Speaking from a parking garage in Toledo, where the campaign is overnighting, Salter vehemently denied any improper relationship between the lobbyist singled out in the piece and the senator. He also attempted to cast doubt on both the story and the newspaper’s reasons for running it. The bulk of the story’s more titillating accusations, he said, stemmed from “two blind quotes….Are these the standards of the New York Times? No. They are the standards of the National Enquirer.”

The story has been brewing since December at the latest, at which time the campaign found itself in the middle of a newsroom debate, with the Times apparently stalled in reporting the story. Salter says McCain called the paper’s editor, Bill Keller, to deny the both substance of the more lurid allegations — having to do with Vicki Iseman, a lobbyist, and her possible “romantic” relationship with McCain — and to protest his innocence in allegedly “betraying the public trust” with regard to legislation after hearing from former staffers who had been contacted to confirm aspects of the story. He volunteered to meet with Keller and the reporters on the story personally. During the conversation, he also answered questions from Keller; he denied any personal “romantic” involvement with Iseman, and said that he did not “betray the public trust.” When the story did not appear for months, staffers hoped the issue was settled; but this month, reporting from other organizations threatened to open up the same allegations, in the form of a Beltway-centric tale about reporter rivalries. Salter blamed the New York Times’ obsession with this sort of intramural scorekeeping as the paper’s real motivation for going ahead with a story “they’d already spiked.” “They did this because the The New Republic was going to run a story that looked back at the infighting there,” Salter said, “the Judy Miller-type power struggles — they decided that they would rather smear McCain than suffer a story that made the New York Times newsroom look bad.”

As for the story’s claim that McCain’s Senate staff worried, on the eve of the 2000 campaign, about the appearance of improprieties with Iseman, Salter was was dismissive: “There is ONE staffer with the authority and the ability to do this [speak to the candidate about such delicate matters to ban a visitor from the office]. And that’s me. And I never did.” Salter also said that the Senator would soon release statements from those people interviewed by the Times for the story — “dozens” according to him — who denied many of the facts alleged in the story (including Iseman’s supposedly frequent presence in the Senate office), but who were not quoted in the piece. The Times also states that the lobbyist “accompanied” McCain to fundraisers. Salter was emphatic: “She ATTENDED McCain fundrasiers, she didn’t ACCOMPANY McCain.”

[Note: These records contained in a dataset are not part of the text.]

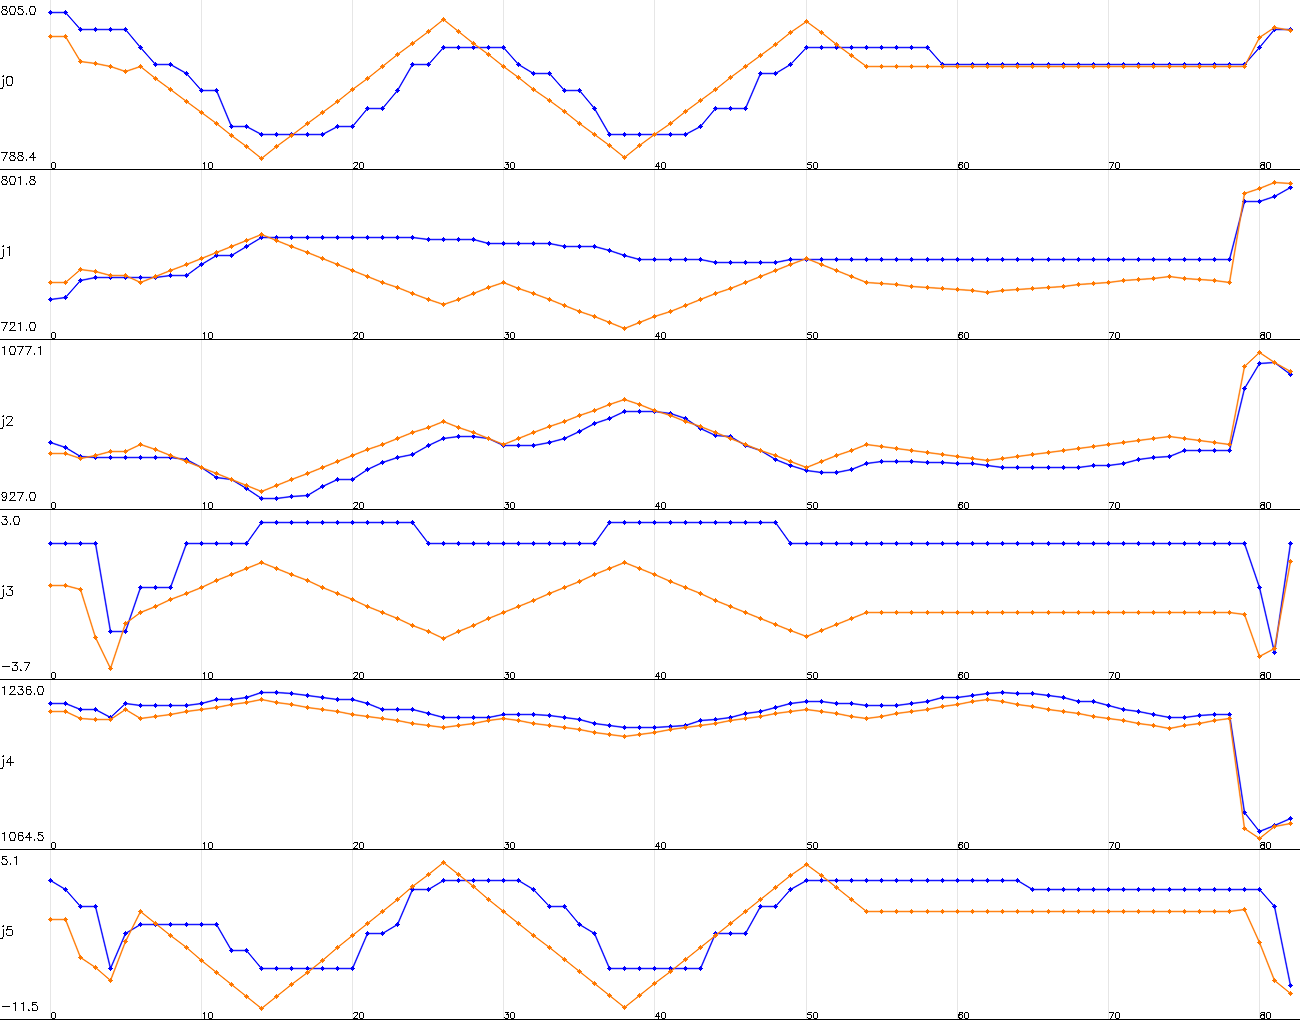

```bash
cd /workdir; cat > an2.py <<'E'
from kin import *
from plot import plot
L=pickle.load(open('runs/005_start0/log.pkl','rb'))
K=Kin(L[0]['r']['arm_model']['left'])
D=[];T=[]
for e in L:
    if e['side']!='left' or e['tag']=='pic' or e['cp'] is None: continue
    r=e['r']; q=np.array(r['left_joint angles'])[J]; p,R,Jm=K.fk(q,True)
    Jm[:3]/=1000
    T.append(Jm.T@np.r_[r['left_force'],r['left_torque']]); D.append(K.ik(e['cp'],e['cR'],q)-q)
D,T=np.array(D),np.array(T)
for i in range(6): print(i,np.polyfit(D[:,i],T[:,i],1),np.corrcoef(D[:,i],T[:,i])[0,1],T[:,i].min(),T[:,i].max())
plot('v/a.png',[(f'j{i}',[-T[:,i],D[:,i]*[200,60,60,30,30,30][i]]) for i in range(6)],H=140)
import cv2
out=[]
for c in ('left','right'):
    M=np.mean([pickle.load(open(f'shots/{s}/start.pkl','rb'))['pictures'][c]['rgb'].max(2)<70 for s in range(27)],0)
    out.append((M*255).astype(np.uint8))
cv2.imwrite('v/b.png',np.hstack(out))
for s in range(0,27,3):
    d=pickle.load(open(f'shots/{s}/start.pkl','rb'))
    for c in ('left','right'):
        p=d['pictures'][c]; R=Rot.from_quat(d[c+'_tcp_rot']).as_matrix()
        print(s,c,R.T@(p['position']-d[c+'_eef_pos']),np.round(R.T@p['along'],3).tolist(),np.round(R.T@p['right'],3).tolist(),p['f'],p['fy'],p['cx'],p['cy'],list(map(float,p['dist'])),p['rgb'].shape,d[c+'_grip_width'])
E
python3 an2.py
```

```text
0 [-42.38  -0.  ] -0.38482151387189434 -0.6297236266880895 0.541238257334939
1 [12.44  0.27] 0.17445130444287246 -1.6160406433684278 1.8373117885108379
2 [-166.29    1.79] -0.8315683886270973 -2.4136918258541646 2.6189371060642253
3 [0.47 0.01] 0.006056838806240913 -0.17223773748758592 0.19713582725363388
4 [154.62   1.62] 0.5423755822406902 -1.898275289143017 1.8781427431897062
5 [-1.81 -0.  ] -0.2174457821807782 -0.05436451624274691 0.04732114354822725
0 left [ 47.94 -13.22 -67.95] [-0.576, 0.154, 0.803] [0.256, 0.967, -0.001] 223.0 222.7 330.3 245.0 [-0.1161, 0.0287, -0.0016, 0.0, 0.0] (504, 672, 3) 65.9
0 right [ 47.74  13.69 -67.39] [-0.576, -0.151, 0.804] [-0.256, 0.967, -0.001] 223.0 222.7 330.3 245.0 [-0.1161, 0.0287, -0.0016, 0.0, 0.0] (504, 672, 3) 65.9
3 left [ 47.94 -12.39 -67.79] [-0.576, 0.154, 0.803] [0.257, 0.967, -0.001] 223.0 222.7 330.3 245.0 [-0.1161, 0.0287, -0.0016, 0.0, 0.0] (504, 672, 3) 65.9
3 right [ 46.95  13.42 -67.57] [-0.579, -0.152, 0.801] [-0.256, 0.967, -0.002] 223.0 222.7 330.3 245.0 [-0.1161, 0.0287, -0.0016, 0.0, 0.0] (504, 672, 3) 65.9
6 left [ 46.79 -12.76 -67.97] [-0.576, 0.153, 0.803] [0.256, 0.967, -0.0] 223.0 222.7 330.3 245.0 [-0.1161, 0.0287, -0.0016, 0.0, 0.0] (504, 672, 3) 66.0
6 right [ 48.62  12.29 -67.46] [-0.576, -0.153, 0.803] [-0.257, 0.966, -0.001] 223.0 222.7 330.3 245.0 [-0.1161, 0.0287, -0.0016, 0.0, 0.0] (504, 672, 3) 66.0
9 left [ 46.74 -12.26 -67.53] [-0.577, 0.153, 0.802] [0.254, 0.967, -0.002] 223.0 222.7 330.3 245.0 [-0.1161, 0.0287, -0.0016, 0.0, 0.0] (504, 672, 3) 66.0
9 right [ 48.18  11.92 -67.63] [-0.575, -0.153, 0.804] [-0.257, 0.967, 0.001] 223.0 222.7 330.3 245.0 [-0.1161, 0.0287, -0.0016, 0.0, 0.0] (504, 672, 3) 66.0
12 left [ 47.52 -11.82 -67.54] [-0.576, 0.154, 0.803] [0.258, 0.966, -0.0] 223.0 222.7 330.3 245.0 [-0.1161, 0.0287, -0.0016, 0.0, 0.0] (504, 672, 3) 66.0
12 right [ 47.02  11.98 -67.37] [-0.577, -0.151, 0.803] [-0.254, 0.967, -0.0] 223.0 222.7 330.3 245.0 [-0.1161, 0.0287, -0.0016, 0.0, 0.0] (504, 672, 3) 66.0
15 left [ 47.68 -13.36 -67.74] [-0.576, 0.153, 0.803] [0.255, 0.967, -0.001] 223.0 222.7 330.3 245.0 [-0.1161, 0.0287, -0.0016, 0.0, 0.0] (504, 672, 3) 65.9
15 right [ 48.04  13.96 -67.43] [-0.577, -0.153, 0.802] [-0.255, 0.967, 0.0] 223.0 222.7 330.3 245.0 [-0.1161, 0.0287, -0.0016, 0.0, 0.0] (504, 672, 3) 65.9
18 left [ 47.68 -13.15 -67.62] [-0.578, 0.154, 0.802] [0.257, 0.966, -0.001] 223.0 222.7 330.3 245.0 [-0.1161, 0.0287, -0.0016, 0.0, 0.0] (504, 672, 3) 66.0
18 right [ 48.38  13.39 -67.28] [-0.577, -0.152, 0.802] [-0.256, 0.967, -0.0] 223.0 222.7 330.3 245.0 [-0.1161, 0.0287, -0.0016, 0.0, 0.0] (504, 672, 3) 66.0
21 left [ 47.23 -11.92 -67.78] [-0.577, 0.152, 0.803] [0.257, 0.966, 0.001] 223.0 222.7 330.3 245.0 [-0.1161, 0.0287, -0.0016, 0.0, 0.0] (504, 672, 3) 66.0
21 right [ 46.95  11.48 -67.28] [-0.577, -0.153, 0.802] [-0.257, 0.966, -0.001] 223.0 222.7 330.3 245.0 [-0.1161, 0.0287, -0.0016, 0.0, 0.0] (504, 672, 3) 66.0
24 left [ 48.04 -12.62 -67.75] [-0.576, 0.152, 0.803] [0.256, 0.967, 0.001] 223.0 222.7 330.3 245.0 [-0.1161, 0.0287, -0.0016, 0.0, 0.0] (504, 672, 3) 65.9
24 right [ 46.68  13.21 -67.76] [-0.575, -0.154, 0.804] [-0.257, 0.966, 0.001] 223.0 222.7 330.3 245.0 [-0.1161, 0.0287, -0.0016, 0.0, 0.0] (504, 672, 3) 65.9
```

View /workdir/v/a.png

“The whole story,” he said, “isn’t a reflection on John McCain, this is a reflection on the New York Times.”

UPDATE: TNR plays peek-a-boo:

The McCain campaign is apparently blaming TNR for forcing the Times’ hand on this story. We can’t yet confirm that. But we can say this: TNR correspondent Gabe Sherman is working on a piece about the Times’ foot-dragging on the McCain story, and the back-and-forth within the paper about whether to publish it. Gabe’s story will be online tomorrow.

UPDATE: Salter writes with a couple of clarifications; I’ve changed the above to reflect them:

No staffer had the authority to ban a person from the office or instruct staff to keep their distance from someone but one. Me, and I never did nor did I have any reason to.

Regarding to the two blind sources who claim to have confronted McCain about this, let them provide dates, times and places these conversations occured. We can check them against the schedules and establish where McCain was and who he was with. Those conversations never occured.

He contacted Bill Keller after we heard from former staffers that they were being contacted and asked that reporters meet with us and we would answer all their questions, which we did. In the course of that conversation Keller asked him several questions abt the story, which he answered.